Angel Landing
There was the possibility that he might be convicted; he could be put away for years. Finn would grow old and fade; and one day, as he passed by a mirror, there would be no reflection, nothing at all but a spot of light where a man once had been.
“Not you,” I said. “Nothing like that will happen to you.”
Finn ignored me; he shook his head. “It’s bad enough outside, but in jail you can never let your guard down. You pretend to feel nothing, you have to. You pretend it day and night, and then suddenly, it’s true. There’s nothing left inside.”
His memories moved so close to the surface I began to fear that Finn might now try to escape all that he had felt and forgotten: he might leap through the window to the street below, he might slowly become invisible, turning more transparent with each second, until I could look right through him.
“Please sit down,” I said. My voice sounded sharp, as if it might break or dissolve.
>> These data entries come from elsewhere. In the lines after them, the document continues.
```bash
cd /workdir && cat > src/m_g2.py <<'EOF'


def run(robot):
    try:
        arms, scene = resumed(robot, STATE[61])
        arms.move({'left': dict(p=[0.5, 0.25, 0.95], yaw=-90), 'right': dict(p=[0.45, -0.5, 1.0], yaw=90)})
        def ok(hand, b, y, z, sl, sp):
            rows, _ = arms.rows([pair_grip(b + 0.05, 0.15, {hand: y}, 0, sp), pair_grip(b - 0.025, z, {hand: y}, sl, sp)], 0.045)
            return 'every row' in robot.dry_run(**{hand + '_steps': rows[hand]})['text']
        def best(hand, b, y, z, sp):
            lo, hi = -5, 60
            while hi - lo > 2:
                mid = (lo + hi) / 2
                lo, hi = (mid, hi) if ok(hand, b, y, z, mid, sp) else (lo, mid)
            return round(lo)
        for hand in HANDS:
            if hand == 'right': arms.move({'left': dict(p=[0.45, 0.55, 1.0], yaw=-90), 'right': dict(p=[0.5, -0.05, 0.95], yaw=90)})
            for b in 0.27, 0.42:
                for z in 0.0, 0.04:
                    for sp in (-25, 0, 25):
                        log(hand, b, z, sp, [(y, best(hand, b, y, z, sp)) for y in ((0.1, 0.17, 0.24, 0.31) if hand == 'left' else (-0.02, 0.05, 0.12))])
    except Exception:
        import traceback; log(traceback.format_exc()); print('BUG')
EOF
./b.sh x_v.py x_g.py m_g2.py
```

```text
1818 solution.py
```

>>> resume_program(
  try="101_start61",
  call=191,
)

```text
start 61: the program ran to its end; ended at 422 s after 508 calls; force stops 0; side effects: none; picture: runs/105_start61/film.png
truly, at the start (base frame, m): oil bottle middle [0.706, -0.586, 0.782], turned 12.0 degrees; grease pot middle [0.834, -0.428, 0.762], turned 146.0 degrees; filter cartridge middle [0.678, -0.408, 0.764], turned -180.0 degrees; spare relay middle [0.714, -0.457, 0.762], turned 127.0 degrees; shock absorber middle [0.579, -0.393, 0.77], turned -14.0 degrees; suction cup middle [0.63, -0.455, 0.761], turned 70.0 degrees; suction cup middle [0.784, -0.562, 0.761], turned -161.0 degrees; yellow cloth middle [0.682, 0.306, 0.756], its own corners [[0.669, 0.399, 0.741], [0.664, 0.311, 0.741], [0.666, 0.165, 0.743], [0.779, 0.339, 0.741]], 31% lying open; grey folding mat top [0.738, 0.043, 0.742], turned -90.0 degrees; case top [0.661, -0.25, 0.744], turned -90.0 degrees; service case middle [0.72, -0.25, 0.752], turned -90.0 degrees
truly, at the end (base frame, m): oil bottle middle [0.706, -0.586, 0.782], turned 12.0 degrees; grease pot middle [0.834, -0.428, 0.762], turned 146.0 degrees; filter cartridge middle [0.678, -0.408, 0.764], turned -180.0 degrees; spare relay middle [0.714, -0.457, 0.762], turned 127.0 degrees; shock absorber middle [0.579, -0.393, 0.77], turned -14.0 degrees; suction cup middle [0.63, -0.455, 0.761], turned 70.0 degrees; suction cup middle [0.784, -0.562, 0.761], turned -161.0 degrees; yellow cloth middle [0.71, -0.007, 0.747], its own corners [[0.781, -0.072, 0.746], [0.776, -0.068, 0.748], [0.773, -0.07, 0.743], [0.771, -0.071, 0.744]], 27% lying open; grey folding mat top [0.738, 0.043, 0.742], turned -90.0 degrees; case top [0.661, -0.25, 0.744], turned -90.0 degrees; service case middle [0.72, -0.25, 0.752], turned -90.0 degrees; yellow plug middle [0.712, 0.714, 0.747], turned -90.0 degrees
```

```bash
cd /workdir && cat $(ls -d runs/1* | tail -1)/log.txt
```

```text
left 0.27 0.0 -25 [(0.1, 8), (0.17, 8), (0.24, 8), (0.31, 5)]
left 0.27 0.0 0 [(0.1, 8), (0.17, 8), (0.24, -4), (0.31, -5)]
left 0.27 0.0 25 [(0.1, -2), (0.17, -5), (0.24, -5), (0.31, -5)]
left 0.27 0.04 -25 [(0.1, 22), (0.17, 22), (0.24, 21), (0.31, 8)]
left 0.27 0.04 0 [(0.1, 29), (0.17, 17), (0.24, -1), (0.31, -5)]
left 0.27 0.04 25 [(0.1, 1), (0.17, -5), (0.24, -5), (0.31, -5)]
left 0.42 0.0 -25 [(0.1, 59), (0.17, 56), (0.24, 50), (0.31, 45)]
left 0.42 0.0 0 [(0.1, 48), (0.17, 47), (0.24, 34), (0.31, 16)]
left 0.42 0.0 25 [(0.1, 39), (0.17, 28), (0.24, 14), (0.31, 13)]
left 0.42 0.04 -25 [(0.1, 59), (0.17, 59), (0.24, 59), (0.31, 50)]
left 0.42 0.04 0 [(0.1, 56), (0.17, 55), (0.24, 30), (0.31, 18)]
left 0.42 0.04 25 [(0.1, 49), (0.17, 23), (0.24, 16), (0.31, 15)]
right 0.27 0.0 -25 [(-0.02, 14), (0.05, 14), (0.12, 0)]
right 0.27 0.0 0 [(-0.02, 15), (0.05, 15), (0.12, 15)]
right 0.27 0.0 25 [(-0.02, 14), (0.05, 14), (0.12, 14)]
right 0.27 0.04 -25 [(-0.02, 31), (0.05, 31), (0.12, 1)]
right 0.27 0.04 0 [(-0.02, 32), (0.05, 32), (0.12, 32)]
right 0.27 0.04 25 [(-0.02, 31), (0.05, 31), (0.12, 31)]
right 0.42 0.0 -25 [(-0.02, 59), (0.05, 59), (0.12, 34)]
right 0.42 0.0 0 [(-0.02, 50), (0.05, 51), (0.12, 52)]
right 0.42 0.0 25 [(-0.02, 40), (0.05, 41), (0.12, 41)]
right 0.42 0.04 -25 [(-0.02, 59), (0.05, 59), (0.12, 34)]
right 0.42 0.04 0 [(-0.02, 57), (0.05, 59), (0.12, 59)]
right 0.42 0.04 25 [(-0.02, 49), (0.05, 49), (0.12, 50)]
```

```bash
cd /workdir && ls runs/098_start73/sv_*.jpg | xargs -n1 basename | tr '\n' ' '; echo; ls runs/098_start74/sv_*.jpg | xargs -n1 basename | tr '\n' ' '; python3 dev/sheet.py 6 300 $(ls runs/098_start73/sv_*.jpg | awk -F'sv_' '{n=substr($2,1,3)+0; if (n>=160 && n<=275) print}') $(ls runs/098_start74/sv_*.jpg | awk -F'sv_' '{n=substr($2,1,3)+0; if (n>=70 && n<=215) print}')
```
“I can’t,” Finn said. He closed his eyes for a second, but even that was too long a time for an outlaw who did not dare relax long enough to rest his blood. He opened his eyes wider and blinked, as if any minute, if he wasn’t terribly careful, he might fall under a spell. I went to the window, I touched his shoulder and tried to get him to turn to me.
“You were once in jail and there’s still something left inside you,” I said. “You didn’t lose everything.”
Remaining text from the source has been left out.